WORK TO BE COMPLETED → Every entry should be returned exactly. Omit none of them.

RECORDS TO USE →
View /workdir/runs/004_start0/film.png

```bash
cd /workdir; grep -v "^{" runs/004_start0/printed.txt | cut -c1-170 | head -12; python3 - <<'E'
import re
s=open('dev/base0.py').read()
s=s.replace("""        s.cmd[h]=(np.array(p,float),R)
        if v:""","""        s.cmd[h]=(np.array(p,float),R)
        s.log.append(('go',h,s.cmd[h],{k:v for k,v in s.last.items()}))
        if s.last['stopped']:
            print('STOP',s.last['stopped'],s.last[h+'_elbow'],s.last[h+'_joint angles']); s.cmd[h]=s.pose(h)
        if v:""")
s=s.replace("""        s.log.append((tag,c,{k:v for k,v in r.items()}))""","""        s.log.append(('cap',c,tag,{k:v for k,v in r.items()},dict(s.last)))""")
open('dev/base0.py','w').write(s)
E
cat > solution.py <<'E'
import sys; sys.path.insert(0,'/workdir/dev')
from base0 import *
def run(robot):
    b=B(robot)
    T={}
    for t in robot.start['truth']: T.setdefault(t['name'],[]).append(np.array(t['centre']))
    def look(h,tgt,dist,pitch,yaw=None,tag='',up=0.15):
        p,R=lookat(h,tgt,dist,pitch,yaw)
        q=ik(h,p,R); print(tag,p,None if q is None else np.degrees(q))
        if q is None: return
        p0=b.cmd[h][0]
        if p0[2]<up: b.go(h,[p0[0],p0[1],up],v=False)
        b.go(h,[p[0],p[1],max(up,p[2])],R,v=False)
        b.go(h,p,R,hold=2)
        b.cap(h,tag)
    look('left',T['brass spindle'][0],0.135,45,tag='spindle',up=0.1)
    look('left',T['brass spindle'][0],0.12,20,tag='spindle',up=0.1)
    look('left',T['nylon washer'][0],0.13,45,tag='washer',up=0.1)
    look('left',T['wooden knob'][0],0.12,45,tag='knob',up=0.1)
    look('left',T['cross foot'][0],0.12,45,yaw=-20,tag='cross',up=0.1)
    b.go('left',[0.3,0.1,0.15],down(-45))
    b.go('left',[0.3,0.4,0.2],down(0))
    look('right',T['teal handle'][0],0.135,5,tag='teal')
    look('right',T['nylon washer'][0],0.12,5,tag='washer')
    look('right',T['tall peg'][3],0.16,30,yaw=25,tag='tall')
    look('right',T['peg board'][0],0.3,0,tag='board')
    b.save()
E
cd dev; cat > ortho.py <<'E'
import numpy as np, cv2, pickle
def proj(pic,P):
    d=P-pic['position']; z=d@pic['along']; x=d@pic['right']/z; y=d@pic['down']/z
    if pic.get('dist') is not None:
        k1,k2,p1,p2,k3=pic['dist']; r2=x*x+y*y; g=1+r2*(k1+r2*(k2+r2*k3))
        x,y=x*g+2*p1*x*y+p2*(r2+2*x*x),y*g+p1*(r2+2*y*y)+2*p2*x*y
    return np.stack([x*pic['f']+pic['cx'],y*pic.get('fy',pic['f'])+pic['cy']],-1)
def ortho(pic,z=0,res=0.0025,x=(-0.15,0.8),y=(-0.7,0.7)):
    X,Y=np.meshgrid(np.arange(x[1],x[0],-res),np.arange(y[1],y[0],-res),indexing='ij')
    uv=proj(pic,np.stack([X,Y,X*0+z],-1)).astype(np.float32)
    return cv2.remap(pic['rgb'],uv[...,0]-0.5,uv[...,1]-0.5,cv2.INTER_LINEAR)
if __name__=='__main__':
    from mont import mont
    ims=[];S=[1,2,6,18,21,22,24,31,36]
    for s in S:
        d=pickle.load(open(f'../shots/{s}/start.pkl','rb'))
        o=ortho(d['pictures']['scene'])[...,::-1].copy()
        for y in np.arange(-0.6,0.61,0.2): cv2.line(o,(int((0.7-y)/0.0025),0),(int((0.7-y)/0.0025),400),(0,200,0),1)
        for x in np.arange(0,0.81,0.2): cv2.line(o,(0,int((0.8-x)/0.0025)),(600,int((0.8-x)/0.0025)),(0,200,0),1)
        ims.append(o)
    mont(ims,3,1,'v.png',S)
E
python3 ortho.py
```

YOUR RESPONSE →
View /workdir/runs/004_start0/film.png

```bash
cd /workdir; grep -v "^{" runs/004_start0/printed.txt | cut -c1-170 | head -12; python3 - <<'E'
import re
s=open('dev/base0.py').read()
s=s.replace("""        s.cmd[h]=(np.array(p,float),R)
        if v:""","""        s.cmd[h]=(np.array(p,float),R)
        s.log.append(('go',h,s.cmd[h],{k:v for k,v in s.last.items()}))
        if s.last['stopped']:
            print('STOP',s.last['stopped'],s.last[h+'_elbow'],s.last[h+'_joint angles']); s.cmd[h]=s.pose(h)
        if v:""")
s=s.replace("""        s.log.append((tag,c,{k:v for k,v in r.items()}))""","""        s.log.append(('cap',c,tag,{k:v for k,v in r.items()},dict(s.last)))""")
open('dev/base0.py','w').write(s)
E
cat > solution.py <<'E'
import sys; sys.path.insert(0,'/workdir/dev')
from base0 import *
def run(robot):
    b=B(robot)
    T={}
    for t in robot.start['truth']: T.setdefault(t['name'],[]).append(np.array(t['centre']))
    def look(h,tgt,dist,pitch,yaw=None,tag='',up=0.15):
        p,R=lookat(h,tgt,dist,pitch,yaw)
        q=ik(h,p,R); print(tag,p,None if q is None else np.degrees(q))
        if q is None: return
        p0=b.cmd[h][0]
        if p0[2]<up: b.go(h,[p0[0],p0[1],up],v=False)
        b.go(h,[p[0],p[1],max(up,p[2])],R,v=False)
        b.go(h,p,R,hold=2)
        b.cap(h,tag)
    look('left',T['brass spindle'][0],0.135,45,tag='spindle',up=0.1)
    look('left',T['brass spindle'][0],0.12,20,tag='spindle',up=0.1)
    look('left',T['nylon washer'][0],0.13,45,tag='washer',up=0.1)
    look('left',T['wooden knob'][0],0.12,45,tag='knob',up=0.1)
    look('left',T['cross foot'][0],0.12,45,yaw=-20,tag='cross',up=0.1)
    b.go('left',[0.3,0.1,0.15],down(-45))
    b.go('left',[0.3,0.4,0.2],down(0))
    look('right',T['teal handle'][0],0.135,5,tag='teal')
    look('right',T['nylon washer'][0],0.12,5,tag='washer')
    look('right',T['tall peg'][3],0.16,30,yaw=25,tag='tall')
    look('right',T['peg board'][0],0.3,0,tag='board')
    b.save()
E
cd dev; cat > ortho.py <<'E'
import numpy as np, cv2, pickle
def proj(pic,P):
    d=P-pic['position']; z=d@pic['along']; x=d@pic['right']/z; y=d@pic['down']/z
    if pic.get('dist') is not None:
        k1,k2,p1,p2,k3=pic['dist']; r2=x*x+y*y; g=1+r2*(k1+r2*(k2+r2*k3))
        x,y=x*g+2*p1*x*y+p2*(r2+2*x*x),y*g+p1*(r2+2*y*y)+2*p2*x*y
    return np.stack([x*pic['f']+pic['cx'],y*pic.get('fy',pic['f'])+pic['cy']],-1)
def ortho(pic,z=0,res=0.0025,x=(-0.15,0.8),y=(-0.7,0.7)):
    X,Y=np.meshgrid(np.arange(x[1],x[0],-res),np.arange(y[1],y[0],-res),indexing='ij')
    uv=proj(pic,np.stack([X,Y,X*0+z],-1)).astype(np.float32)
    return cv2.remap(pic['rgb'],uv[...,0]-0.5,uv[...,1]-0.5,cv2.INTER_LINEAR)
if __name__=='__main__':
    from mont import mont
    ims=[];S=[1,2,6,18,21,22,24,31,36]
    for s in S:
        d=pickle.load(open(f'../shots/{s}/start.pkl','rb'))
        o=ortho(d['pictures']['scene'])[...,::-1].copy()
        for y in np.arange(-0.6,0.61,0.2): cv2.line(o,(int((0.7-y)/0.0025),0),(int((0.7-y)/0.0025),400),(0,200,0),1)
        for x in np.arange(0,0.81,0.2): cv2.line(o,(0,int((0.8-x)/0.0025)),(600,int((0.8-x)/0.0025)),(0,200,0),1)
        ims.append(o)
    mont(ims,3,1,'v.png',S)
E
python3 ortho.py
```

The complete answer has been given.